The New York City Human Rights Commission (NYCHRC) recently released guidance about the city’s new law requiring “salary transparency” in job advertisements for employees, interns, domestic workers, and some independent contractors. The law takes effect on May 15, 2022. The guidance answered many, but not all, questions raised by the breadth of the legislation. Read on to understand how it will affect your recruitment efforts even if your company has a minimal presence in New York City.
The new law applies to all employers with four or more employees or one or more domestic workers covered by the New York City Human Rights Law (NYCHRL). As with the law’s other provisions, owners and individual employers count toward the four employees. For purposes of counting the number of employees, the law states:
- “Natural persons working as independent contractors in furtherance of an employer’s business enterprise shall be counted as persons in the employ of such employer”; and
- “The employer’s parent, spouse, domestic partner or child if employed by the employer are included as in the employ of such employer.”
Moreover, the guidance makes clear “the four employees do not need to work in the same location, and they do not need to all work in New York City.” In other words, if one of the employees works in the city, the workplace is covered.

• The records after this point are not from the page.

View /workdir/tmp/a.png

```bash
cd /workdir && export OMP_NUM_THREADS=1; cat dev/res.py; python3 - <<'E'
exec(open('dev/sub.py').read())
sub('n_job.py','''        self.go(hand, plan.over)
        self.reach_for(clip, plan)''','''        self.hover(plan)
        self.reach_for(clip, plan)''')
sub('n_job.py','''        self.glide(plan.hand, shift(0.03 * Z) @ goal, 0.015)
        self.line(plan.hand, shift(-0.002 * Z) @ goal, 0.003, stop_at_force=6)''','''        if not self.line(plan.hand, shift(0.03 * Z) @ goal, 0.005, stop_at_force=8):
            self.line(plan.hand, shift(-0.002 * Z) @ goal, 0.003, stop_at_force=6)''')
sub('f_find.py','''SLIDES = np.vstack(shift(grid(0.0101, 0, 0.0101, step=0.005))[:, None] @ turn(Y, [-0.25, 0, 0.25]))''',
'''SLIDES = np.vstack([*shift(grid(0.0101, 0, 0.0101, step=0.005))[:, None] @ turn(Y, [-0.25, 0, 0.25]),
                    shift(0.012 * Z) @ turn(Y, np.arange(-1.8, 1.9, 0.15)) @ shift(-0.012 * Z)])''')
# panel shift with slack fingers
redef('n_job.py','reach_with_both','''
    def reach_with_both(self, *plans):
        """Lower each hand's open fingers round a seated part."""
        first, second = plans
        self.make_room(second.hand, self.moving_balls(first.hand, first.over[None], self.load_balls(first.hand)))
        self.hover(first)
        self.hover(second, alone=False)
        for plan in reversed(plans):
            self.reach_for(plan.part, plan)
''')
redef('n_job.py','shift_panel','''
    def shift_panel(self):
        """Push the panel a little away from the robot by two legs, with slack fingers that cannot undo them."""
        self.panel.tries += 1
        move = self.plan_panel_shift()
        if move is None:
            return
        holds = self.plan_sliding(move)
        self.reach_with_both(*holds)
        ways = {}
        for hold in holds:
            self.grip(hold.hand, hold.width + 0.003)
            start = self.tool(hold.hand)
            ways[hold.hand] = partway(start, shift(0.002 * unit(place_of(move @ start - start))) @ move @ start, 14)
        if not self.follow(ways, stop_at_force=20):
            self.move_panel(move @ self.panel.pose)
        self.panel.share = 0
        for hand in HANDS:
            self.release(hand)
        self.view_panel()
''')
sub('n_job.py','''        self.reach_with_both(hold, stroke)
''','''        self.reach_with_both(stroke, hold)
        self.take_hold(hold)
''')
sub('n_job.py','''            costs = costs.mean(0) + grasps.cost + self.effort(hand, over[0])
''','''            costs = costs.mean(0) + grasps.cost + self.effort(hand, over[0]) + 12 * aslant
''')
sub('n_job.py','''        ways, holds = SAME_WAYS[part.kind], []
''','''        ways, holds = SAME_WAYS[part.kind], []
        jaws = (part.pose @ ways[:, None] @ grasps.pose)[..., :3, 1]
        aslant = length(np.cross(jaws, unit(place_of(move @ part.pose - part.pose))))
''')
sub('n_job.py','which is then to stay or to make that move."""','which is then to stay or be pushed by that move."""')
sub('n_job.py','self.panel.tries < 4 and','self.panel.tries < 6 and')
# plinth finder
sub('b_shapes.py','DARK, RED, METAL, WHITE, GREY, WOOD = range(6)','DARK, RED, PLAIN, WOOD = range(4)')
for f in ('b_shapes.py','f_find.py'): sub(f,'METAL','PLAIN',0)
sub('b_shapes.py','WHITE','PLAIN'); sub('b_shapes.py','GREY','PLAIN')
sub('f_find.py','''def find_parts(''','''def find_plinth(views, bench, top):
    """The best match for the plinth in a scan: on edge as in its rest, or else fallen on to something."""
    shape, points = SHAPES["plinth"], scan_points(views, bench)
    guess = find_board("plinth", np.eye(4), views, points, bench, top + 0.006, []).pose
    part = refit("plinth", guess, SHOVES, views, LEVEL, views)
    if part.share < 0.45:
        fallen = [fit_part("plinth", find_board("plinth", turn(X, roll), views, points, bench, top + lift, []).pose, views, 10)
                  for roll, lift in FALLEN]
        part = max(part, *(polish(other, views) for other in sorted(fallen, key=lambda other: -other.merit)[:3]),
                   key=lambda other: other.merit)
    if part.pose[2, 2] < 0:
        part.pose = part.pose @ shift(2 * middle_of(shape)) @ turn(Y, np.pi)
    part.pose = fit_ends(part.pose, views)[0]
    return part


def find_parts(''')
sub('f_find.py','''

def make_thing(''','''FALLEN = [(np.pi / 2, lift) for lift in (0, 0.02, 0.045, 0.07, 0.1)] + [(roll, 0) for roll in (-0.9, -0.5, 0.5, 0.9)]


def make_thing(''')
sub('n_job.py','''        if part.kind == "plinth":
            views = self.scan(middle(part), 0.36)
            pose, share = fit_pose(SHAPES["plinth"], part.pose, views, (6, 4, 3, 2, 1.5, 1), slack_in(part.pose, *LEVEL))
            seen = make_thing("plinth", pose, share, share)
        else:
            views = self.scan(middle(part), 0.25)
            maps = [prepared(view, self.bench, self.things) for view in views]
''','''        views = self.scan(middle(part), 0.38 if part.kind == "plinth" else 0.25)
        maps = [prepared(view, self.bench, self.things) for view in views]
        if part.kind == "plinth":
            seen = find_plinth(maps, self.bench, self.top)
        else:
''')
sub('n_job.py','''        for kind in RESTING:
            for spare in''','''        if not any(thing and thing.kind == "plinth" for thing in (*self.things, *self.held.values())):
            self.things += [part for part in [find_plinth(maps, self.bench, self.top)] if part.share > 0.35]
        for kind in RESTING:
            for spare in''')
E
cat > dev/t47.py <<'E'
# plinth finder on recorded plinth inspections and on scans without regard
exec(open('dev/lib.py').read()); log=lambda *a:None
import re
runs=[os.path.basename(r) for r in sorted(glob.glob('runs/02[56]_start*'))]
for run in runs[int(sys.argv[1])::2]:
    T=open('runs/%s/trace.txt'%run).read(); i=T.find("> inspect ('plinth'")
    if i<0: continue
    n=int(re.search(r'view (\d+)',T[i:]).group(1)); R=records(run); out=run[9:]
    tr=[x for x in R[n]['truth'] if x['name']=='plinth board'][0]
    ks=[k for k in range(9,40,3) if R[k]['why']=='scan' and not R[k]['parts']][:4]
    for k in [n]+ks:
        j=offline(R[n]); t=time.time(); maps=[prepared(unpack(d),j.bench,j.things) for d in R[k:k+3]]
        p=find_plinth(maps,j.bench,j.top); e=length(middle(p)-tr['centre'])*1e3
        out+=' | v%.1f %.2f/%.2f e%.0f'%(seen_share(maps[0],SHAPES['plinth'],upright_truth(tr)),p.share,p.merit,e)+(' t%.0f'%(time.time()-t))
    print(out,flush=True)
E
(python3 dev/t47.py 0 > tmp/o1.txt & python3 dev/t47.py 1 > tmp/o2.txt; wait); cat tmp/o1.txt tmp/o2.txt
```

While the NYCHRL covers “employment agencies” regardless of their size, it doesn’t apply to “temporary help firms” seeking applicants “to join their pool of available workers.” The guidance defines such firms as “businesses that recruit, hire, and assign their own employees to perform work or services for other organizations, to support or supplement the other organization’s workforce, or to provide assistance in special work situations.”
On the other hand, the guidance unhelpfully provides that “employers who work with temporary help firms must follow the new salary transparency law.”
The guidance says, “Covered employers should follow the new law when advertising for positions that can or will be performed, in whole or in part, in New York City, whether from an office, in the field, or remotely from the employee’s home.” The guidance confirms the law applies to an employer’s job listings for “full- or part-time employees, interns, domestic workers, independent contractors, or any other category of worker protected by the NYCHRL.”
Covered Job Listings
The guidance provides the new law covers “any advertisement for a job, promotion, or transfer opportunity that would be performed in New York City.” An “advertisement” is defined as “a written description of an available job, promotion, or transfer opportunity that is publicized to a pool of potential applicants.” In addition, the advertisements are covered “regardless of the medium in which they are disseminated” and include internal bulletin boards, Internet ads, printed flyers distributed at job fairs, and newspaper ads.
The guidance appears to have created an interesting exception: “The law does not prohibit employers from hiring without using an advertisement or require employers to create an advertisement in order to hire.” Even without the use of a formal advertisement, however, employers may find it prudent to follow other aspects of the new law to show transparency and consistency in the event of an audit.
Minimum Job Ad Requirements
Per the guidance, employers must state “the minimum and maximum salary they in good faith believe at the time of the posting they are willing to pay for the advertised job, promotion, or transfer opportunity.” “Good faith” is defined as “the salary range the employer honestly believes at the time they are listing the job advertisement that they are willing to pay the successful applicant(s).”
Employers must include both a minimum and a maximum salary. The range cannot be open-ended. For example, “$15 per hour and up” or “maximum $50,000 per year” wouldn’t be consistent with the new requirements.
If an employer has no flexibility in the salary being offered, the minimum and maximum salary may be identical, for example, “$20 per hour.” Advertisements covering multiple jobs, promotions, or transfer opportunities can include salary ranges that are specific to each opportunity.
Definition of ‘Salary’
According to the guidance, salary includes the “base wage or rate of pay, regardless of the frequency of payment” expressed in an hourly wage or annual salary. But it does not include “other forms of compensation or benefits offered in connection with the advertised job, promotion, or transfer opportunity, such as:
- Health, life, or other employer-provided insurance;
- Paid or unpaid time off work, such as paid sick or vacation days, leaves of absence, or sabbaticals;
- The availability of or contributions toward retirement or savings funds, such as 401(k) plans or employer-funded pension plans;
- Severance pay;
- Overtime pay; or
- Other forms of compensation, such as commissions, tips, bonuses, stock, or the value of employer-provided meals or lodging.
Employers may include the additional information in advertisements about benefits and other forms of compensation offered in connection with the job, promotion, or transfer opportunity.
The NYCHRL’s scope is breathtaking. It applies to small employers with only one employee who works in New York City, including an individual working remotely. It also applies to employers merely seeking to engage an independent contractor, which normally isn’t paid a salary.
The stakes are high. The guidance reminds employers and employment agencies that civil penalties of up to $250,000 are possible for violations. In addition to amendments to the law, which are in the pipeline, stay tuned for the court challenges to follow.
Further, the NYCHRL is only one of several similar laws across the country, all of which have slightly different terms. You will want to ensure compliance and perhaps conduct a pay equity analysis to identify and fix “difficult to explain” discrepancies before an audit or claim. Consult with employment counsel on how to navigate the newest challenge.